Walmart's
announcement that it would start paying all its current workers at least $9 an hour in 2015 and $10 an hour in 2016 was a welcome one. But, the supposedly retired Steven Greenhouse reports, there's a reason worker activists say
they're not through fighting for better wages and working conditions:
[Labor historian Nelson] Lichtenstein said Walmart didn’t go far enough to raise pay, and that its move would still leave many part-time workers in poverty. For an $8.50-an-hour employee working 25 hours a week, a raise to $10 will mean earnings of $250 a week or $13,000 a year, up from the current $212.50 a week or $11,050 a year. At that level, many workers will continue turning to food stamps and Medicaid. [...]
Many Walmart stores used to run 70% full-time employees and 30% part-time, but now at many stores, less than 50% of the employees are full-time. Lichtenstein called on Walmart to return to 70% full-time.

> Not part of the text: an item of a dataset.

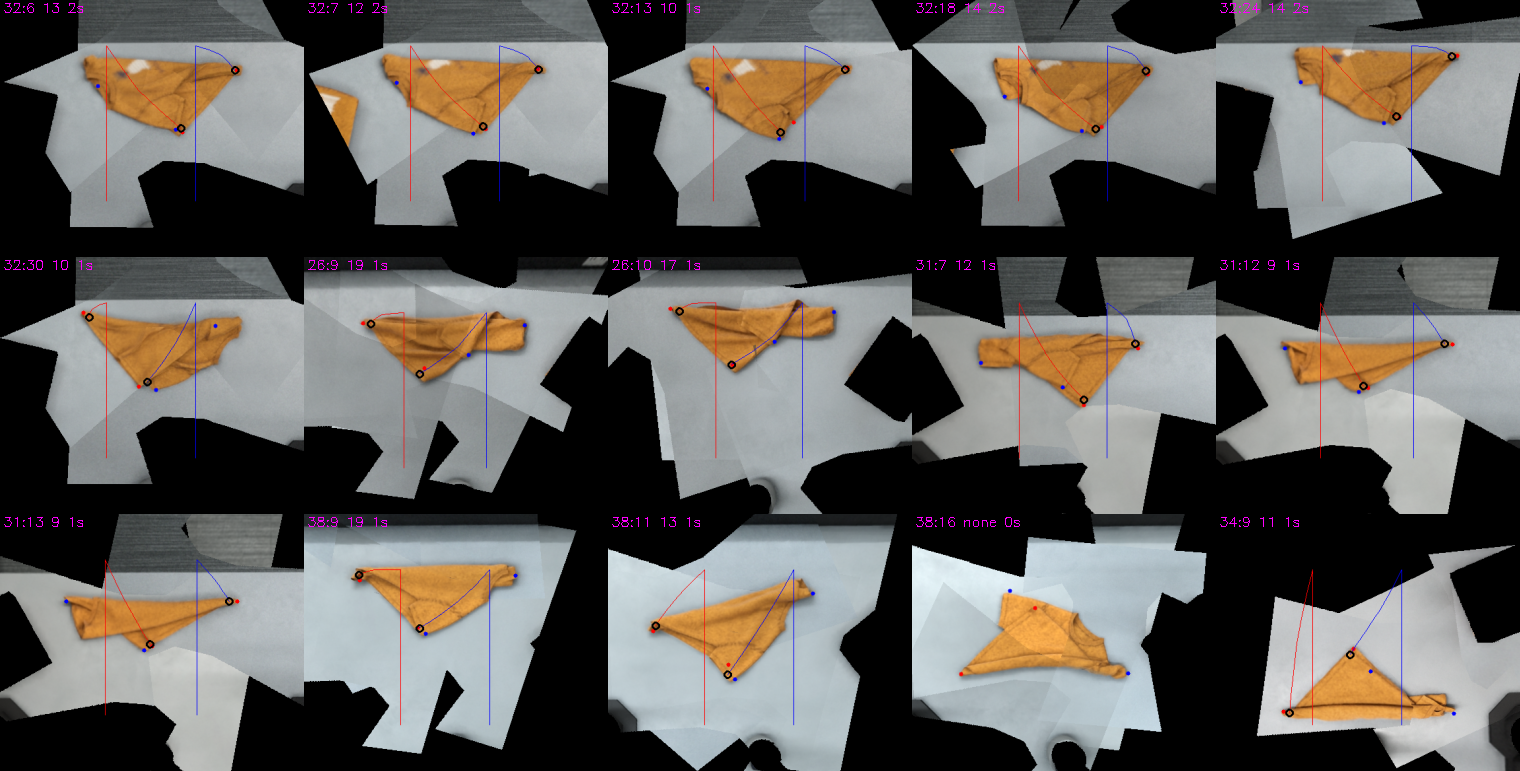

Hours and scheduling matter—a lot—to worker pay, but that's not the only hardship Walmart's unpredictable scheduling practices inflict:
[Walmart worker Lisa] Pietro said she recently worked until 10 one night and then had to return at 5am the next day. She said she got just four hours of sleep that night. “They’re not getting my 110% when I walk through the door,” she said.
They're not getting her 110 percent, and she's not getting the rest she needs, even as brutal schedules like that don't translate into enough money to live on at $9 or $10 an hour and 20 or 25 hours a week. Walmart doubtless hoped that a small raise—accompanied by a lot of publicity about it—would take some of the steam out of workers' fight for better jobs and more power in the workplace. But the workers should instead take this message: You're having an effect. It's time to double down.